Es tal la fiebre que está provocando ‘Mad men’, que los profesores universitarios analizan por qué influye tanto
La cuarta temporada finalizó con el protagonista pidiendo en matrimonio a su secretaria y se produjo una alarma general. ¿Cómo, Don Draper abocado a la fidelidad, Don Draper volviendo a casa pronto para cenar con su mujer? Los problemas de producción de la serie han retrasado dos años la quinta temporada. Dos años en los que hemos estado en un sinvivir. Y aquí está de nuevo. No diré nada. Mi boca está sellada por miedo a que me la rompan. Solo adelanto que comencé a verla con mucha prevención, y tras cinco capítulos comienzo a advertir con alegría que Don es incapaz de serenar su corazón. Y así sucede con el resto de los personajes: cuando parece que despuntan, alguien les da una patada mandándoles al fondo del pozo; cuando se mudan a los suburbios para disfrutar de la feliz vida de urbanización de los sesenta (ya lo contaron John Cheever o Richard Yates), consuelan su infelicidad con aventuras desaconsejables o con el alcohol. La vida misma de aquella década ilustrada con una banda sonora que contiene el mejor pop que se haya compuesto nunca. Por cierto (tampoco destapo nada si lo cuento), por vez primera los ex-Beatles han permitido que una canción suya aparezca en un capítulo de una serie televisiva. ¿Por qué han elegido precisamente Mad men? Porque tienen criterio y buen gusto, porque hasta el momento nadie había retratado con tanto tino la esencia de una época y porque la incursión de la música pop en la publicidad también supuso una revolución estética.
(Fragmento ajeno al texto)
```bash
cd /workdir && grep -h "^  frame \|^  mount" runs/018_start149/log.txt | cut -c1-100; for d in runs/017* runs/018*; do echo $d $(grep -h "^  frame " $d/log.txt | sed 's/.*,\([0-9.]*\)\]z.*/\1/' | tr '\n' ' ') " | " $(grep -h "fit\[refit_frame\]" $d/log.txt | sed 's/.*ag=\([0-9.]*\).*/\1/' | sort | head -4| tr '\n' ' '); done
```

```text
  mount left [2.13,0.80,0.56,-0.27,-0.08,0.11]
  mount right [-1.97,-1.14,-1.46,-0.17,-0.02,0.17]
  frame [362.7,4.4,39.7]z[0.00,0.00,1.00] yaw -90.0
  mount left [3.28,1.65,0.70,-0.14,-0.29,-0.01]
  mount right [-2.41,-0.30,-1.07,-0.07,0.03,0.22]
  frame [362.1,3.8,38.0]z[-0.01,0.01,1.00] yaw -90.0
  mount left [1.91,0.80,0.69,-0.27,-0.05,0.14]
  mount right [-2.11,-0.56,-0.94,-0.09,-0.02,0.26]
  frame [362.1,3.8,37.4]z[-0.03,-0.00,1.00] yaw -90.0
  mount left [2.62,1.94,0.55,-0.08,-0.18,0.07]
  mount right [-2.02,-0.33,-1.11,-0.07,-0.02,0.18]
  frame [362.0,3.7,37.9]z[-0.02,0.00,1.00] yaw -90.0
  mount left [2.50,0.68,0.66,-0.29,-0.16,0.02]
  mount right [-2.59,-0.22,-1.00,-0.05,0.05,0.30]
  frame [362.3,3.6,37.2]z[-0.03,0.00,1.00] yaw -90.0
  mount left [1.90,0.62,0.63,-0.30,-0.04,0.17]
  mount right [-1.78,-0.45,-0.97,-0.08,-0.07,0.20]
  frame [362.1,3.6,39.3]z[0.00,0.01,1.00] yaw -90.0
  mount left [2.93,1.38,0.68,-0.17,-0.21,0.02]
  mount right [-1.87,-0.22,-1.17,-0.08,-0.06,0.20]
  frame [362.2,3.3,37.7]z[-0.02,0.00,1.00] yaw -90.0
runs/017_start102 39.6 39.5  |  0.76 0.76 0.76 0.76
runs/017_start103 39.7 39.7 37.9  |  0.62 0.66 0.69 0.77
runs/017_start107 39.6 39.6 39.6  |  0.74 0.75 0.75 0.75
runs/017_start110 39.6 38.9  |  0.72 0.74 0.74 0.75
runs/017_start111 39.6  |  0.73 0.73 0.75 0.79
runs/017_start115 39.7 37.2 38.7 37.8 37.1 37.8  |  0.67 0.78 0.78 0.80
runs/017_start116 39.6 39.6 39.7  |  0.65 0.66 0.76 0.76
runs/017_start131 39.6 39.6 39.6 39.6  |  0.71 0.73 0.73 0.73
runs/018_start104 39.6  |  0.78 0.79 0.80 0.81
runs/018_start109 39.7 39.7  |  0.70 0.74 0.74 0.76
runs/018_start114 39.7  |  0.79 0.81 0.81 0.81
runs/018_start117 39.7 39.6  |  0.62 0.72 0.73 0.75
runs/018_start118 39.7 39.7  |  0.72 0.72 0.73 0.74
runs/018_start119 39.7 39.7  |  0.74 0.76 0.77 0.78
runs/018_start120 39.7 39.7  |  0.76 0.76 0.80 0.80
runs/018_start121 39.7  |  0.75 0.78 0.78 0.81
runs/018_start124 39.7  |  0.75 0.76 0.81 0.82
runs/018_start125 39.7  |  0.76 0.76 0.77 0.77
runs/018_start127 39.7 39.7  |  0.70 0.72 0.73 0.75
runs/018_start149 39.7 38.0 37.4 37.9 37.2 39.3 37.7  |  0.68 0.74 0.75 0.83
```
Ay, pasamos la vida denunciando la tendencia de los hombres a considerarnos menores de edad (aunque hayamos llegado al medio siglo) y en ocasiones son nuestras hipotéticas defensoras las que nos colocan en tan humillante posición. He aquí una espectadora que detesta ser engañada en la vida real, pero que gruñe si ese hombre, Don, se refugia en brazos de una sola mujer. He aquí una espectadora que ama las tetas de Cristina Hendrix, lo cual no significa que defienda una sociedad en la que las mujeres tengan que abrirse el escote para conseguir un ascenso. He aquí una espectadora que abandona sus principios cuando Don aparece en pantalla. La imaginación es contradictoria y subversiva. Y algo tiene Don que los actores jóvenes habían perdido y que las espectadoras hemos recuperado.